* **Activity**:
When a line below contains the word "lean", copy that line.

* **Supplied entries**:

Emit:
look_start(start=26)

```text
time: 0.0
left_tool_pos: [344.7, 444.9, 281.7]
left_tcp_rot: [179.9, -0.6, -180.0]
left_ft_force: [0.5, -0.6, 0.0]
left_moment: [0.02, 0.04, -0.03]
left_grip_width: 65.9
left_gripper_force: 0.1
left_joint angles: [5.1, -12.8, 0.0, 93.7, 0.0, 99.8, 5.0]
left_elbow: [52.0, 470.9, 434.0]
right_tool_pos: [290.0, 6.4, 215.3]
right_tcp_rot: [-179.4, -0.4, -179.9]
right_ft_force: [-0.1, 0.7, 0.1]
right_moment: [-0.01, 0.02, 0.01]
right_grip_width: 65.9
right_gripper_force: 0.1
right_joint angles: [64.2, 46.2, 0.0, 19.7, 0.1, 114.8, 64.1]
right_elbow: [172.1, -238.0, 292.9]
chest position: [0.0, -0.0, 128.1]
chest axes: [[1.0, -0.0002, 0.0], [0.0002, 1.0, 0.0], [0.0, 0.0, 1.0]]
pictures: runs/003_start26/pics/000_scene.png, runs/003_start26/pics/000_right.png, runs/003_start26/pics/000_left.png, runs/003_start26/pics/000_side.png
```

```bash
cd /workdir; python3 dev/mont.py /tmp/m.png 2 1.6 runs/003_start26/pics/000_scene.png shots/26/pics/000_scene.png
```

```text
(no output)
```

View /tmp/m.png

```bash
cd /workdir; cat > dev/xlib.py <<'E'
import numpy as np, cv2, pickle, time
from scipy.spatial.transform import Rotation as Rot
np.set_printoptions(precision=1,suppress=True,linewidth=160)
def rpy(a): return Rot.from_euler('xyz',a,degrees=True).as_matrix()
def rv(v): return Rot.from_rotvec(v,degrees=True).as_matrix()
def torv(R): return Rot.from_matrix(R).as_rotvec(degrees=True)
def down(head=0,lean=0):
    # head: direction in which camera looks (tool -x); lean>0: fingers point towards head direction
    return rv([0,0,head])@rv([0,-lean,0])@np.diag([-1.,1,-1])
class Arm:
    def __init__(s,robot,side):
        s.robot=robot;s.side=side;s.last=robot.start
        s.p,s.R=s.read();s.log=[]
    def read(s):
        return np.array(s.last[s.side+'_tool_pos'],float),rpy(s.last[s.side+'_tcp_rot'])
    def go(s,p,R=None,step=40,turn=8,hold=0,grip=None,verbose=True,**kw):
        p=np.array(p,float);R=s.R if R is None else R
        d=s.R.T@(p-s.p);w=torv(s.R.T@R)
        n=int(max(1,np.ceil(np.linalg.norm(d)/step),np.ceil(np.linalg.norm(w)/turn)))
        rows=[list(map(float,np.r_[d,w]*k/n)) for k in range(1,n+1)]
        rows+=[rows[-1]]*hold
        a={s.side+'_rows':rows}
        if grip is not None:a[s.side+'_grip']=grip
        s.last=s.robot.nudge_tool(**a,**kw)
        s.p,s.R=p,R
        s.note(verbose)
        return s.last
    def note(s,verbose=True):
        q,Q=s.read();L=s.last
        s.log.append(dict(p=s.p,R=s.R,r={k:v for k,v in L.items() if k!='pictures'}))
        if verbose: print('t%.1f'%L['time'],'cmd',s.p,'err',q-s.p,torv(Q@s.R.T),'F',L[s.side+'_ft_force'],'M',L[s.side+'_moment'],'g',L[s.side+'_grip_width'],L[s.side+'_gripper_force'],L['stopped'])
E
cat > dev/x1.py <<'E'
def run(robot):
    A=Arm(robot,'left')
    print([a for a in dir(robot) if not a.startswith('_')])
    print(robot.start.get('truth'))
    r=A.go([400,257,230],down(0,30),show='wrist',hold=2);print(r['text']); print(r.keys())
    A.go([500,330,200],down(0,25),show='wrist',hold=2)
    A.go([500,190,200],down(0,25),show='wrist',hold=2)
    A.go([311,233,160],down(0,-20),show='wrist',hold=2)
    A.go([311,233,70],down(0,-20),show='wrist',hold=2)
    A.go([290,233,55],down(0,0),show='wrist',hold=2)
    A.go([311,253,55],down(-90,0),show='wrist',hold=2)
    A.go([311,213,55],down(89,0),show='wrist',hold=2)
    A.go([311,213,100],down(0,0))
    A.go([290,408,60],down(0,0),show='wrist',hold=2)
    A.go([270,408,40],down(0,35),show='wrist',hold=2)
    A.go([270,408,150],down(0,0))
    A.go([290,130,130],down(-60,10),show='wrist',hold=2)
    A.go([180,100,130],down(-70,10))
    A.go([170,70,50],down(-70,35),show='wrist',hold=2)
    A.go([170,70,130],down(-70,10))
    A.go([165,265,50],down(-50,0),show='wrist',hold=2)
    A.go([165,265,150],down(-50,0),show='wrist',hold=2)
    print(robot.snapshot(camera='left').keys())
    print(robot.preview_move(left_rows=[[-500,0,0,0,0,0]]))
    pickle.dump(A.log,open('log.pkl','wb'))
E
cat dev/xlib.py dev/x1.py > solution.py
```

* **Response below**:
def down(head=0,lean=0):
    # head: direction in which camera looks (tool -x); lean>0: fingers point towards head direction
    return rv([0,0,head])@rv([0,-lean,0])@np.diag([-1.,1,-1])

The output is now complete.